Aplicando la citada doctrina al presente caso, se ha de concluir igualmente que no concurren los requisitos exigidos jurisprudencialmente para la consideración de tal eximente.

Por todo lo expuesto, el recurso ha de ser desestimado.

CUARTO.-De conformidad con los artículos 239, siguientes y concordantes de la Ley de Enjuiciamiento Criminal , procede declarar de oficio las costas causadas en esta alzada.

VISTOS los preceptos citados y los de aplicación general, especialmente lo dispuesto en los arts. 795 y 796 de la Ley de Enjuiciamiento Criminal ,

Fallo

Que con desestimación del recurso de apelación interpuesto por la representación de Fidel contra la sentencia dictada por el Ilmo. Sr. Magistrado Juez del JUZGADO DE LO PENAL Nº 6 DE SEVILLA de fecha 14/01/13 DEBEMOS CONFIRMAR Y CONFIRMAMOS la referida resolución declarando de oficio las costas de esta alzada.

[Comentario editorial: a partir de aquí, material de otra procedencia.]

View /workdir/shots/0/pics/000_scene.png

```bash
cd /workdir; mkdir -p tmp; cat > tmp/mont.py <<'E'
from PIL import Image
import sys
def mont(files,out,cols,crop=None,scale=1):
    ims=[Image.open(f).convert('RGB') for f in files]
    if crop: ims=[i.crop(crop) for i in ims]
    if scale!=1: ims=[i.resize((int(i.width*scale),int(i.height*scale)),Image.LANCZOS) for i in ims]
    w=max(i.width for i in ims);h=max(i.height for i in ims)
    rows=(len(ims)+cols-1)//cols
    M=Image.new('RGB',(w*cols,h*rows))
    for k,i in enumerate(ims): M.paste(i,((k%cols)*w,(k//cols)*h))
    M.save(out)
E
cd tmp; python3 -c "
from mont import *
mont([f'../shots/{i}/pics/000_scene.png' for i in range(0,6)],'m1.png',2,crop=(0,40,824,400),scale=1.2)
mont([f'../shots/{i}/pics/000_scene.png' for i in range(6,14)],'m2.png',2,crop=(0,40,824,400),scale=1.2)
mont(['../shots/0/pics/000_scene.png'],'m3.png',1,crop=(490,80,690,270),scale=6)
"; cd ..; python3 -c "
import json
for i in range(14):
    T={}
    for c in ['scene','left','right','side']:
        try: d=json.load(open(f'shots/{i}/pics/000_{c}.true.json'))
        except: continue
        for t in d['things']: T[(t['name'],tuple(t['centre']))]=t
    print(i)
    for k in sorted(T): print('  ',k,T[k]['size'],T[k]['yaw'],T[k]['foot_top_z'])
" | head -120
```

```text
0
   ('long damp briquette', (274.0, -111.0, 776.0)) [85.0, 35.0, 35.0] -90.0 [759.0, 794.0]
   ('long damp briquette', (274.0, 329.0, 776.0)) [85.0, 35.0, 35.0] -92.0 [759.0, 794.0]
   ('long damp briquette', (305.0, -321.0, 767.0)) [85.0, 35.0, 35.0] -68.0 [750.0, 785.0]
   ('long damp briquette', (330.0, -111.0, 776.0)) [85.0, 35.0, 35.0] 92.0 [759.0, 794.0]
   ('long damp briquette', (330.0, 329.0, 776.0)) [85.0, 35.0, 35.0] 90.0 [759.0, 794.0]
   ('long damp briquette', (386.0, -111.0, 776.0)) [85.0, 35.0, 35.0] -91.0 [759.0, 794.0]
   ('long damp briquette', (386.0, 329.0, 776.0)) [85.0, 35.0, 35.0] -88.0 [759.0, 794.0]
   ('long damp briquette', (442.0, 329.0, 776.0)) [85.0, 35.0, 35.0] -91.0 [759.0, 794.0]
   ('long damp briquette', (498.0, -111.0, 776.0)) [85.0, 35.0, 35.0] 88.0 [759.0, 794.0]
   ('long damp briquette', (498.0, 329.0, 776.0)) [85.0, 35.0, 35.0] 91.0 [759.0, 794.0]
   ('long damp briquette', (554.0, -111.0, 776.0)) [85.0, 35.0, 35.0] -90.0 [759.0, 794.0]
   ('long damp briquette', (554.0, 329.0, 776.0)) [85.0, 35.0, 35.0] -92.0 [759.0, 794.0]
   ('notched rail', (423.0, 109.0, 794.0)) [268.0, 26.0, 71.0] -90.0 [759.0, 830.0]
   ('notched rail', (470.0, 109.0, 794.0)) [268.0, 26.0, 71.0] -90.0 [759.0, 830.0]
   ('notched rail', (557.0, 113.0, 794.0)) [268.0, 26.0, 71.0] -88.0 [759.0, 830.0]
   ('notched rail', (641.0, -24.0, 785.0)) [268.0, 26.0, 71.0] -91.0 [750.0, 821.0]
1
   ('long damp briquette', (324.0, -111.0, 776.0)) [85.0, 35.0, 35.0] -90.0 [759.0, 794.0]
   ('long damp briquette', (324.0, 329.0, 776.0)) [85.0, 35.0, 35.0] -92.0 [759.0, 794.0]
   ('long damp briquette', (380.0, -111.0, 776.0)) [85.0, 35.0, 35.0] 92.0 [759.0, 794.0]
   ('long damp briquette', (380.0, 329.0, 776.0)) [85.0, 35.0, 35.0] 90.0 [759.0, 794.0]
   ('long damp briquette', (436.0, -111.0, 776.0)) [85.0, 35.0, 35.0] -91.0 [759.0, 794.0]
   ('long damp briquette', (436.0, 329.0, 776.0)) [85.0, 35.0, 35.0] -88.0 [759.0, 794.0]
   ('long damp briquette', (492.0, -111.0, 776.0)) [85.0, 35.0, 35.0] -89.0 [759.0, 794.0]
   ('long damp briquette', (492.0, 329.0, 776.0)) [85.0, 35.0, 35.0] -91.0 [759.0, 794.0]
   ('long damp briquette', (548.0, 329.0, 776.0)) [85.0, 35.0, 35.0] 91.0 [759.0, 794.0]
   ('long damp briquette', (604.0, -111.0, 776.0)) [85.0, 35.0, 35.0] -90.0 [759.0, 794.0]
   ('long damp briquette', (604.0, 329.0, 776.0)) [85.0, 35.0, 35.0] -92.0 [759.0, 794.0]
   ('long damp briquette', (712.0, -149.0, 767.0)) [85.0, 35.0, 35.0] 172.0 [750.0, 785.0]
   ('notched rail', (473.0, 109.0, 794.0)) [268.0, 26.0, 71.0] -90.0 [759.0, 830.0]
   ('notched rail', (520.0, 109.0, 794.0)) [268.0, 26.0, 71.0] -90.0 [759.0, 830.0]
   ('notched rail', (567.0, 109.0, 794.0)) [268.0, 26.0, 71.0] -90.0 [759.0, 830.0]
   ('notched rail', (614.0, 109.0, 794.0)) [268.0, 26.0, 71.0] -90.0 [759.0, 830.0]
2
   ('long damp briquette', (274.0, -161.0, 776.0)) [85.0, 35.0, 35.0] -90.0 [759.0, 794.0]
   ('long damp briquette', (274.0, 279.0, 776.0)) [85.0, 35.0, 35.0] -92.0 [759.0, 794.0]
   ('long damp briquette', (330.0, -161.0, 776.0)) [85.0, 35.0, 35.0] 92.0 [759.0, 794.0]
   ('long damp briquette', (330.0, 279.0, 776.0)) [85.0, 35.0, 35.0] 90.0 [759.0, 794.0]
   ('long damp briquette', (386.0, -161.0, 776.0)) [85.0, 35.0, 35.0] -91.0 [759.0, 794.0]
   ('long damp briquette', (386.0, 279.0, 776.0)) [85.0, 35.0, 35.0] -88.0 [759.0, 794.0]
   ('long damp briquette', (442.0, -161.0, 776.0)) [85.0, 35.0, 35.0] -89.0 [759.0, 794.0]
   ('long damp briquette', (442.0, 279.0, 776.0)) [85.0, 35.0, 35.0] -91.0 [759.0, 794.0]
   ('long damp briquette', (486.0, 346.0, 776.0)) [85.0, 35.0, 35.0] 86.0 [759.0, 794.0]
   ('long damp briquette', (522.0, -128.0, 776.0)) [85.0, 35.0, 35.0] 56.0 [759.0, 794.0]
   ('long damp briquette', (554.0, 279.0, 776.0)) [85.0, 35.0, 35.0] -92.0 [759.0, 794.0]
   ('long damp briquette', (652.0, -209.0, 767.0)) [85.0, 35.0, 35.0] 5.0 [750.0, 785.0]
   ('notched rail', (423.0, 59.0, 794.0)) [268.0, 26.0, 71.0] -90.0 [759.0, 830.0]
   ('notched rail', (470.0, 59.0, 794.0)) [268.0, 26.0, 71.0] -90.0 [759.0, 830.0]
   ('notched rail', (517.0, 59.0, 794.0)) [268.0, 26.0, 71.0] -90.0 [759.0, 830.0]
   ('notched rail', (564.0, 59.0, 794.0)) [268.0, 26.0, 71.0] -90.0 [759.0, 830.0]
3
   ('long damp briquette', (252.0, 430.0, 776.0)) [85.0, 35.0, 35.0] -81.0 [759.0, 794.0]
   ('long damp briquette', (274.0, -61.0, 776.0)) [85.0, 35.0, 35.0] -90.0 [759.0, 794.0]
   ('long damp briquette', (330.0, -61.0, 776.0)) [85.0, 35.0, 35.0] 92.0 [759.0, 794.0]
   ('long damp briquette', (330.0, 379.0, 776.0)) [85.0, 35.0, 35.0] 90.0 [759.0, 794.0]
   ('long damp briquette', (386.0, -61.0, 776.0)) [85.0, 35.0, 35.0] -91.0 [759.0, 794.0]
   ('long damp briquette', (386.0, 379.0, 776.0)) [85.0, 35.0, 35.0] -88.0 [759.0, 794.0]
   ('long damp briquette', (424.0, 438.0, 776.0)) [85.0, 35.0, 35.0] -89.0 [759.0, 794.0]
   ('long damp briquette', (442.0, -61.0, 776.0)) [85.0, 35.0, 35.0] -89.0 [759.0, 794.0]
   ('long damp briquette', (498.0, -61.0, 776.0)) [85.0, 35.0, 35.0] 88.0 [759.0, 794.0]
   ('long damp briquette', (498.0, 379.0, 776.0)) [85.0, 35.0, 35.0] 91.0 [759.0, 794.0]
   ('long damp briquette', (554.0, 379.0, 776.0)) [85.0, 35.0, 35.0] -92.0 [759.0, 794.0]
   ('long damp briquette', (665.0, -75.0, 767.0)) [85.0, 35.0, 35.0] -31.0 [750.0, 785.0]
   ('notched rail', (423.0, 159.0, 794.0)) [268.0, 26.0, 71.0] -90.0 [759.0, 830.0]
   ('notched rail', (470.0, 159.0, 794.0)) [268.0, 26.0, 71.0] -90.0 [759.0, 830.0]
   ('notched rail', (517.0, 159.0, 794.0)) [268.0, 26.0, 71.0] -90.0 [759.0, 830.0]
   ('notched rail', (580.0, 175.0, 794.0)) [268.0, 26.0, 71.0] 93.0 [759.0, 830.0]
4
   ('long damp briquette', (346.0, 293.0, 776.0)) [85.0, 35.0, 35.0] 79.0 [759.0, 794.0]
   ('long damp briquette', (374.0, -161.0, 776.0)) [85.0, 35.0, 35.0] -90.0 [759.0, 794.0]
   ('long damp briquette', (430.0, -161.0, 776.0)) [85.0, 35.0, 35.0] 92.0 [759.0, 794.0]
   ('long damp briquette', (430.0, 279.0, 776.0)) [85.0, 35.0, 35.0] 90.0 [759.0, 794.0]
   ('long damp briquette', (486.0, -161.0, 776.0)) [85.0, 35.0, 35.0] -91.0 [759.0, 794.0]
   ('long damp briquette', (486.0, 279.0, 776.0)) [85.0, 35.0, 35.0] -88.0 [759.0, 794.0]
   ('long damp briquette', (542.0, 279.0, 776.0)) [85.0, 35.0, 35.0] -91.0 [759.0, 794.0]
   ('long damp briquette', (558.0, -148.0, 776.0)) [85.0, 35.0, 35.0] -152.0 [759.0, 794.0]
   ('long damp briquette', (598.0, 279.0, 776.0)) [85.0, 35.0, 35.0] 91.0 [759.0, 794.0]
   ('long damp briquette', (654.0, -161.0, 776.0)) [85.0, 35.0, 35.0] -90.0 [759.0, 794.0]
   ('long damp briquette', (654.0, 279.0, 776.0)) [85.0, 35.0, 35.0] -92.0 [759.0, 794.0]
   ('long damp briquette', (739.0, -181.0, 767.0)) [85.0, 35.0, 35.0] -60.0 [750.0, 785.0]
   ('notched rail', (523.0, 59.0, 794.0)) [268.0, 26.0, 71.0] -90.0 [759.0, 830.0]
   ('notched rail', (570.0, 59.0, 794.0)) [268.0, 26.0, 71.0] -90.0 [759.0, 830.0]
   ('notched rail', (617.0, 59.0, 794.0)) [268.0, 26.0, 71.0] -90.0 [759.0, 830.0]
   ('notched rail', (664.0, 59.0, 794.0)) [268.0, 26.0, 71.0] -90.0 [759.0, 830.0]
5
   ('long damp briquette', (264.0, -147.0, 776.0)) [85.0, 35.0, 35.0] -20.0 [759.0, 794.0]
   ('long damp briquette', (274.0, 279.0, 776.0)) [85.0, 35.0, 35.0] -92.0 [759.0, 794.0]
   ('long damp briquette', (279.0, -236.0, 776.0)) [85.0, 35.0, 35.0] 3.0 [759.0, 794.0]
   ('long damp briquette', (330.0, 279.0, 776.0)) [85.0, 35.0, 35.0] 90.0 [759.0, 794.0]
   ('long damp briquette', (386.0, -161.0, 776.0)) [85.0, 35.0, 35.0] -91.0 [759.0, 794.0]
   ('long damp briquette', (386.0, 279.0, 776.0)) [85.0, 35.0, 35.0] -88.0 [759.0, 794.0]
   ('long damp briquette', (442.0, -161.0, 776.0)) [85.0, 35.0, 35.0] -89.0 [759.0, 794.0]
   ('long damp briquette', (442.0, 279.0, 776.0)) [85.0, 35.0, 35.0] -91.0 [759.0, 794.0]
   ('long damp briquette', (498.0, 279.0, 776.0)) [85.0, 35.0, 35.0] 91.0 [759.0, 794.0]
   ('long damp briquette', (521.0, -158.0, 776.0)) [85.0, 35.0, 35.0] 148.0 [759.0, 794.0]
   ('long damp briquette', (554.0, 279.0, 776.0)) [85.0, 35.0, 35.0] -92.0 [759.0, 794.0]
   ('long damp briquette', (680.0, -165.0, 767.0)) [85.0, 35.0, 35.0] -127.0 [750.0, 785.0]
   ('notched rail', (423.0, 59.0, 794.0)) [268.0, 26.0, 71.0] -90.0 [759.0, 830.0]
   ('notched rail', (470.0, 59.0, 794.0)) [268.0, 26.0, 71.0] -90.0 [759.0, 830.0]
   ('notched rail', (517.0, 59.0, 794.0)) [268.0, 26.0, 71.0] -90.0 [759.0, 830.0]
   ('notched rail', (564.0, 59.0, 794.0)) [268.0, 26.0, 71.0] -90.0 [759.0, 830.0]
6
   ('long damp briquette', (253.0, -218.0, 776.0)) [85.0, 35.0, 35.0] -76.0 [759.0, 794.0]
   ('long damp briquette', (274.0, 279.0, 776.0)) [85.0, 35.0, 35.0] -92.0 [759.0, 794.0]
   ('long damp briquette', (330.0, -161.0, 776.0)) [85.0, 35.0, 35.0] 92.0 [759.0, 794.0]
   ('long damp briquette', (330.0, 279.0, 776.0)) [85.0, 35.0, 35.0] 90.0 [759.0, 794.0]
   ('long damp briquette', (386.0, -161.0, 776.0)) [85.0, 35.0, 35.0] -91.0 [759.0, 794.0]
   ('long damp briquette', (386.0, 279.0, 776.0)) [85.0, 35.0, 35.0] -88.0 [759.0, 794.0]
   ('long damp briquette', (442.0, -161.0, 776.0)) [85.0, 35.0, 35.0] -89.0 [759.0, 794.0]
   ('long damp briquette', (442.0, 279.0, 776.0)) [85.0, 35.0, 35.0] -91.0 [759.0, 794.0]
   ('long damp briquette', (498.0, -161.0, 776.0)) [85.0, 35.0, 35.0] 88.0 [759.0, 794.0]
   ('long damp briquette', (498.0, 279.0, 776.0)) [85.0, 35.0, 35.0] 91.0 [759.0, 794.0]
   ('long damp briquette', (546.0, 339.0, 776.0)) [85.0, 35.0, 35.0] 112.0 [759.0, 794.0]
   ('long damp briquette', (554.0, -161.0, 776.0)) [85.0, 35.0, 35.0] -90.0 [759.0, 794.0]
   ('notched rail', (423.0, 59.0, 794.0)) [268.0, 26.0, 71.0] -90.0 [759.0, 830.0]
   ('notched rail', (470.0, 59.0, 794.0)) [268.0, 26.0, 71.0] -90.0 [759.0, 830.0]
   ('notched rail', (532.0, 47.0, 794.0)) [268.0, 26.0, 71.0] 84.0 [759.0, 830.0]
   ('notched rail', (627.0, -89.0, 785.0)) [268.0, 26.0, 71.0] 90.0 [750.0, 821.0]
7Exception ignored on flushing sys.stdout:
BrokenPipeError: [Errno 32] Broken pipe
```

Notifíquese la presente resolución a las partes, haciéndoles saber que contra la misma no cabe recurso, y devuélvanse las actuaciones al Juzgado de procedencia con testimonio de lo resuelto para su ejecución. Verificado lo anterior, archívese el rollo sin más trámite.

Así, por esta nuestra sentencia, definitivamente juzgando en segunda instancia, lo pronunciamos, mandamos y firmamos.

PUBLICACIÓN.-Leída y publicada fue la anterior sentencia por el Iltmo. Sr. Magistrado que la redactó. Doy fe.